Дождавшись, когда она, заспанная, с удивлением рассмотрит мое лицо, сообщаю ей, что завтрак на столе, дверь надо просто захлопнуть, а ключ - на всякий случай - под половиком.
В ожидании лифта изучаю мелькание цифр на табло электронных часов. До начала работы - тридцать пять минут с секундами. Пять минут - фора, тридцать - чтобы только-только добраться до службы, секунды - на лифт.
На службу я все-таки опаздываю. Ровно на пять минут. И, отперев дверь кабинета, судорожно тянусь к дребезжащему селектору.
- Старицын? - слышится бесстрастный голос шефа. Зайдите...
- Есть! - отзываюсь я, спешно скидываю куртку, приглаживаю волосы, ногтем обозначая пробор, и - отправляюсь к начальнику следственного управления. Ничего приятного в вызовах к начальству я не предполагаю, хотя начальник мой в принципе человек доброжелательный. Только тон этот его ровный... Постоянно ровный и невозмутимый. При всех случаях жизни.
- Здорово выглядишь, - роняет начальник, устремив на меня взгляд из-под очков. Затем интересуется, как, мол, жизнь симптом положительный. Я отвечаю, что жизнь, как известно, прекрасна, после чего со стороны шефа следует нелогичный переход к тому, что на службе следует чаще появляться в форме - как-никак в параллели с армейскими мерками я - майор и, наконец, мы переходим к делам конкретным. Мне передается папка. Читаю: "Постановление о возбуждении уголовного дела..."
Шеф уткнулся в свои бумаги, у него их тоже хватает с избытком, и поведение его я истолковываю как совет мне ознакомиться с материалами незамедлительно.
Дело, в общем, представляется не ах каким удивительным. Суть такова в траншее теплотрассы при производстве ремонтных работ обнаружен труп мужчины. Смерть по заключению судебно-медицинской экспертизы наступила около недели назад.
Так, стоп. Неясность: траншею аккурат неделю назад и засыпали, что же подстегнуло разрыть ее вновь? Ага: небрежно заваренный шов на стыке труб... То есть огрех сварщика позволил выявить чей-то смертный грех.
Просматриваю фотографии, опись одежды, акты... По милицейским картотекам покойный не проходил, не дактилоскопирован, одежда - производства исключительно импортного, в карманах ничего, кроме табачных крошек... Убит... ого! - из "Вальтера".
Поднимаю глаза на шефа, и он, не отрываясь от бумаг, но, словно чувствуя мой взгляд, спрашивает рассеянно:
- Ну, какие эмоции? Идеи вообще?
- Но почему дело из города передали нам? - недоумеваю чистосердечно. - А если вы меня имеете в виду... в смысле расследования, то я по уши загружен!
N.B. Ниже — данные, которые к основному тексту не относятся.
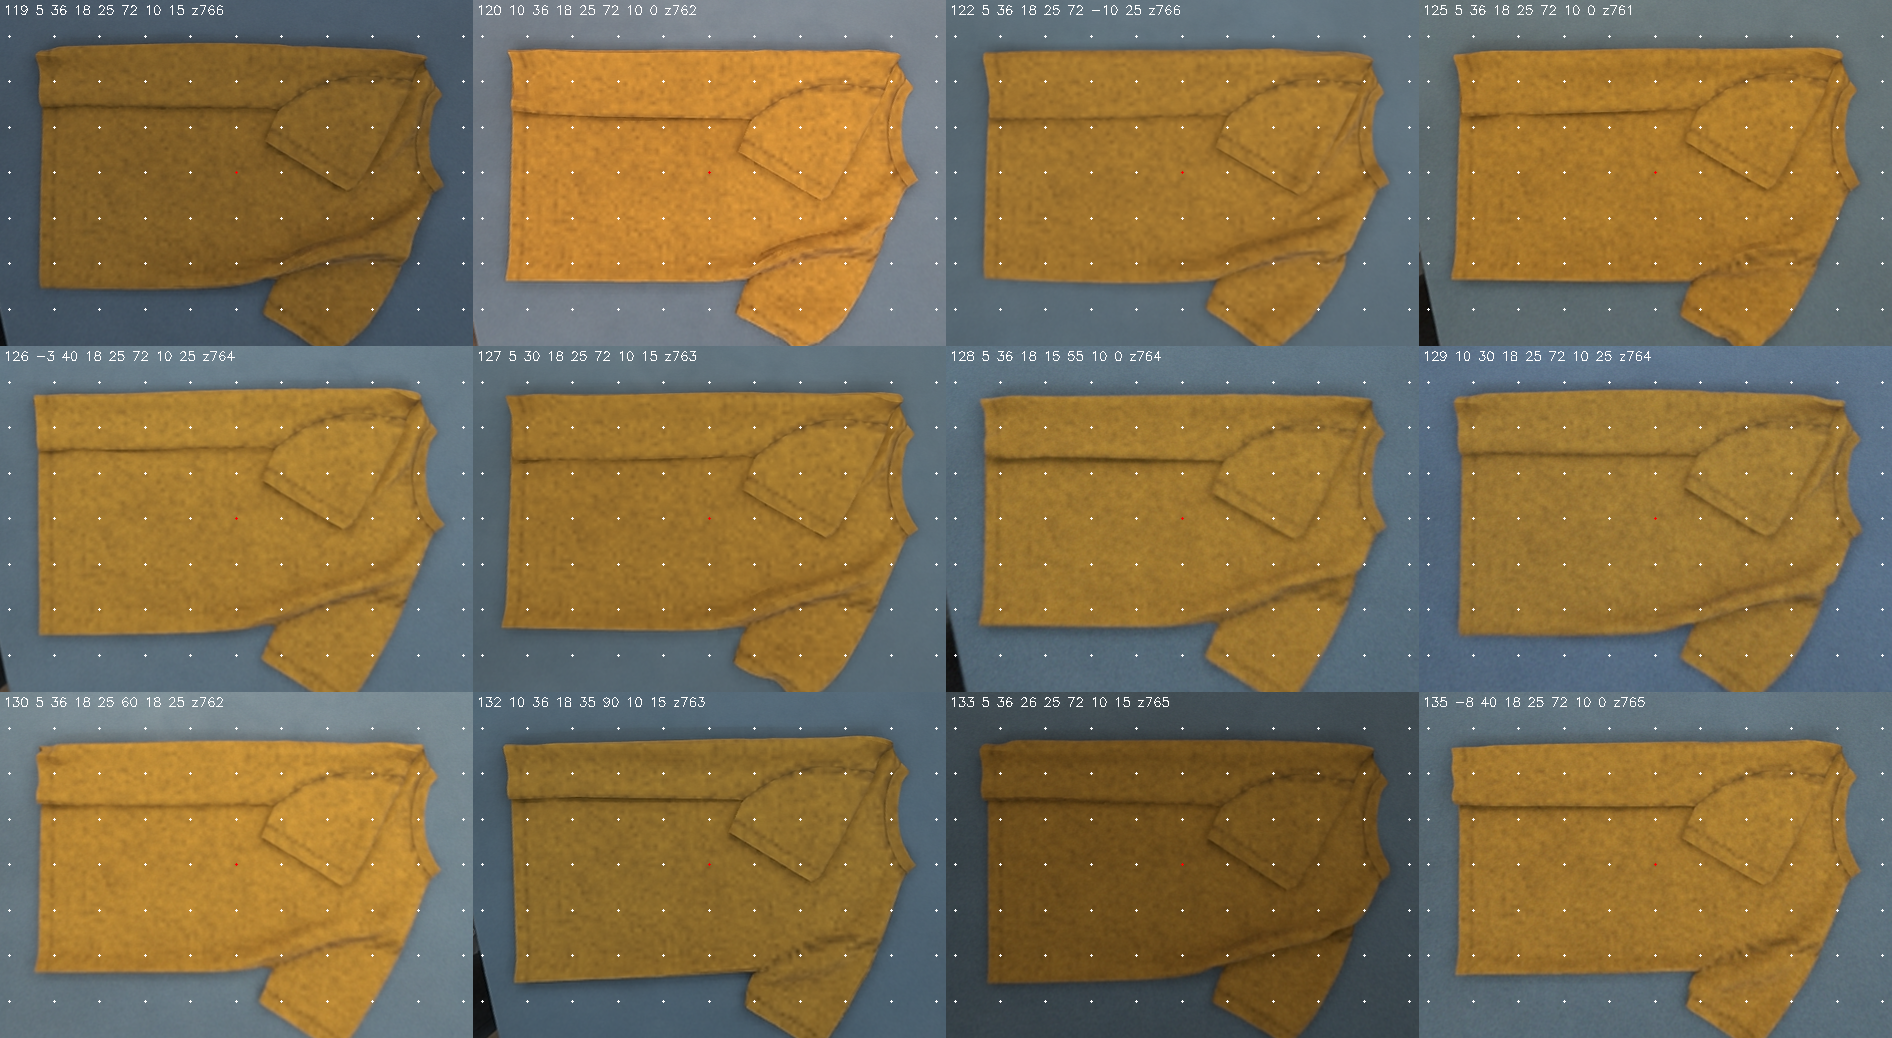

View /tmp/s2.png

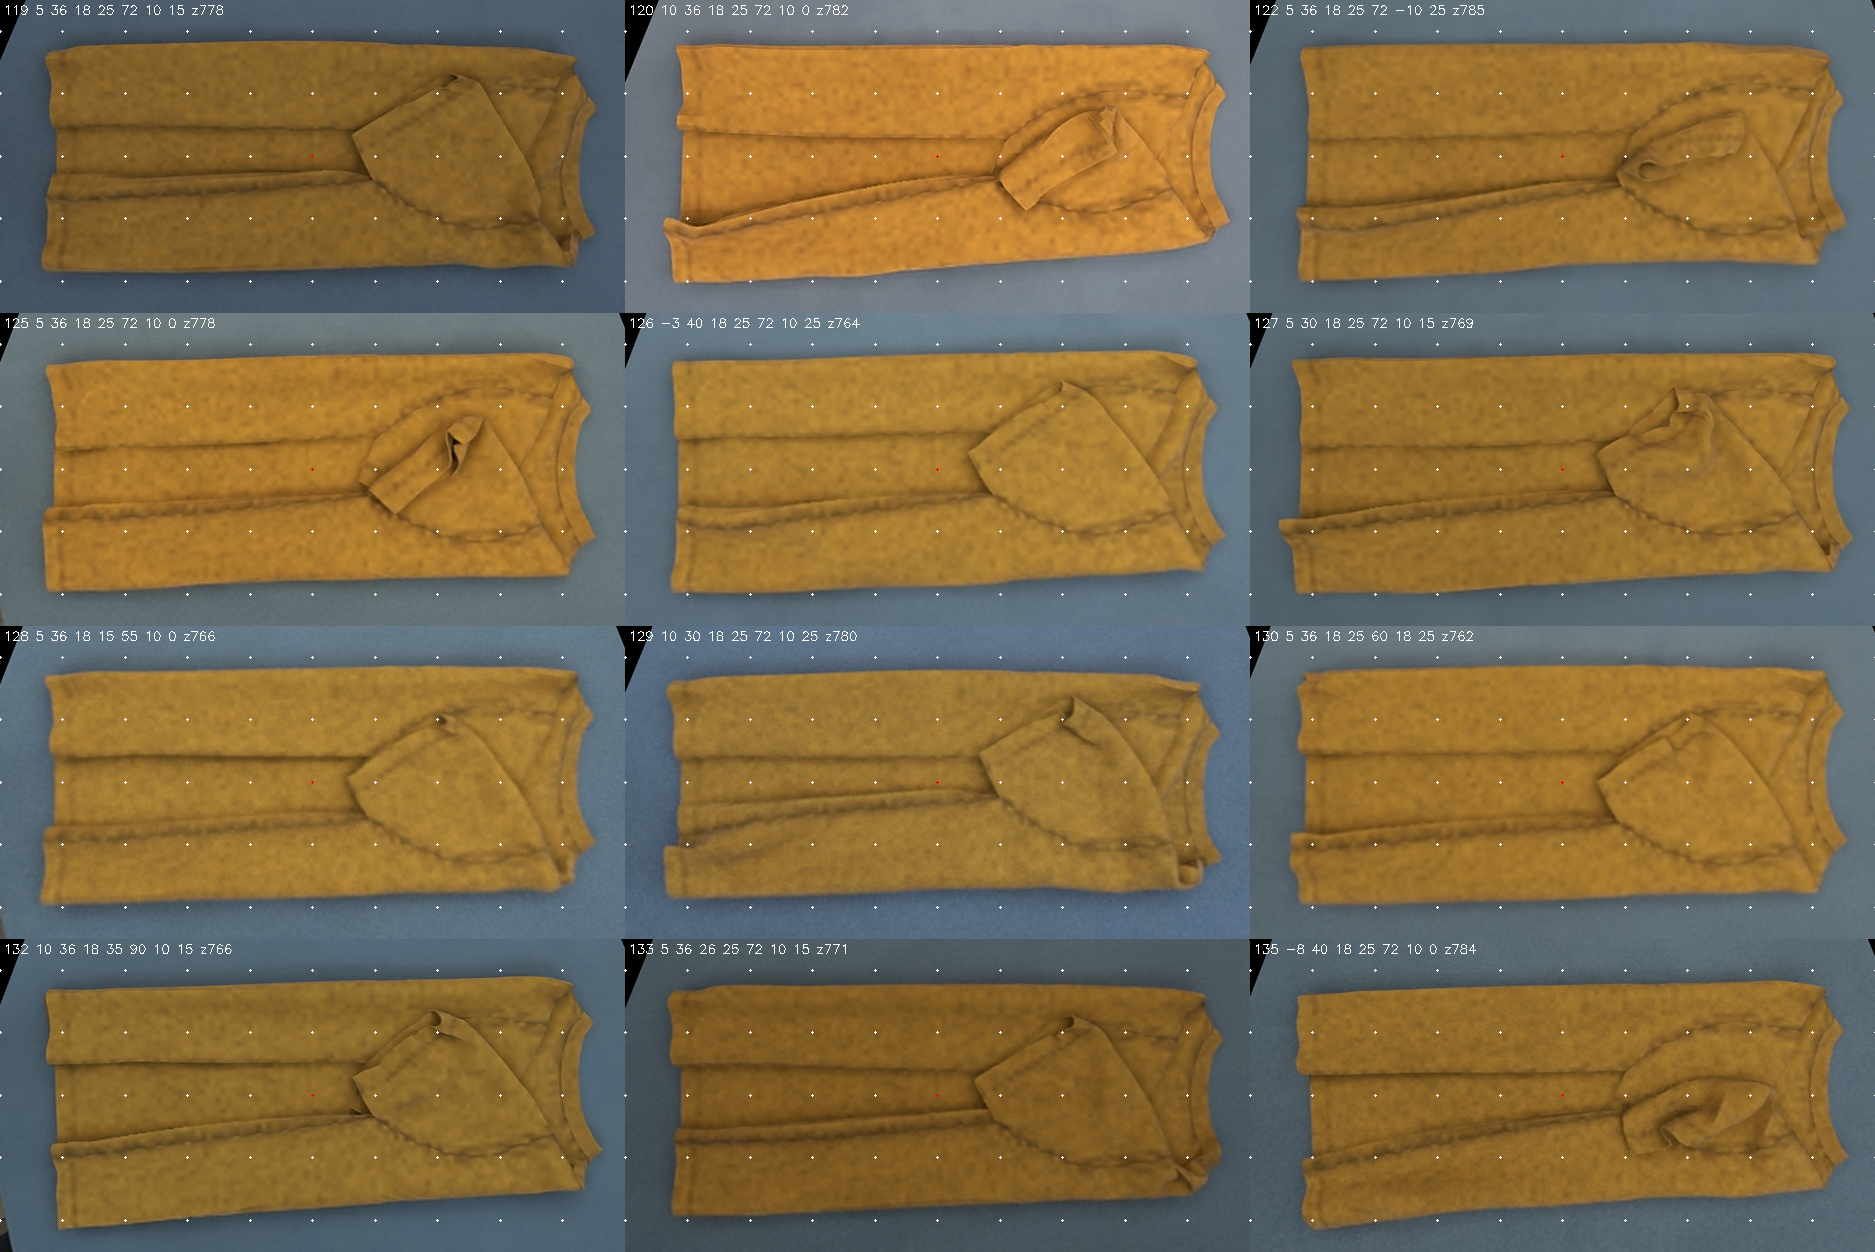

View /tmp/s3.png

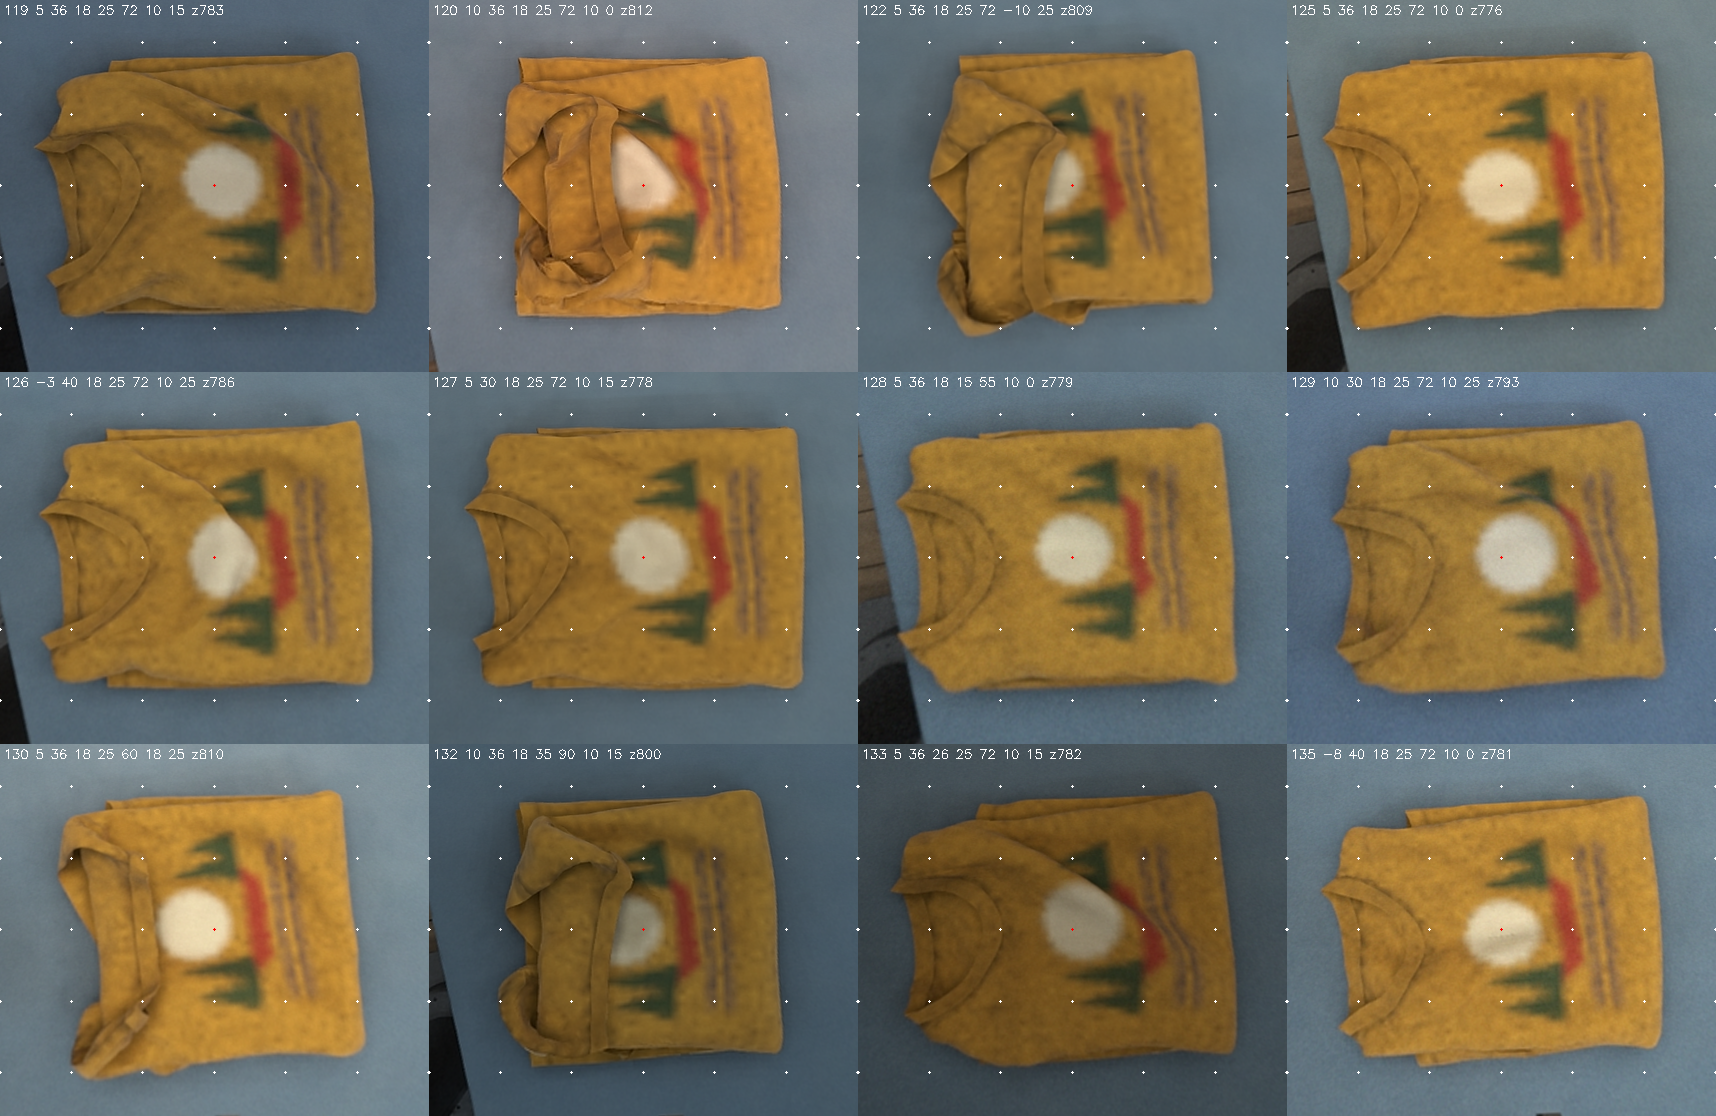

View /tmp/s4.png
Дело о приписках раз, взятки, разбойное нападение, потом...
- Вот я тебе и помогаю, - замечает шеф глубокомысленно и, откидываясь в кресле, смотрит на меня с ласковой улыбкой иезуита.
Сей улыбочкой я поначалу уязвляюсь, но после доходит: неужели здесь - связь с какой-то текучкой?
- Пересечение? - сбавляю брюзжащие ноты, начиная перелистывать страницы по новой.
- Пересечение, - подтверждает шеф. - По крайней мере, так кажется, Ты почитай внимательно - уяснишь. И, замечу, в городской прокуратуре есть очень толковые работники. Свяжись с ними и поблагодари - твою работу они делали.
- Знакомый "Вальтер" вновь бабахнул? Тот самый?
- Да. И вот еще... - Шеф вытаскивает из ящика другую папку. - Иди к себе, разбирайся. После обеда представь соображения. Объединение трех дел - старого и этих двух новых в одно производство считаю целесообразным. Да, в кармане убитого - табачные крошки... Ты там почитай заключение...
В этот момент звонят сразу два телефона, и, пока начальник расправляется с ними, я удаляюсь.
Если выражаться производственным жаргоном, числится за мною "висячок" - гиблое дело, нераскрытое.
На железной дороге орудовали профессиональные погромщики. Крали много, умело, в основном специализируясь на контейнерах, прибывающих из-за рубежа по валютным поставкам.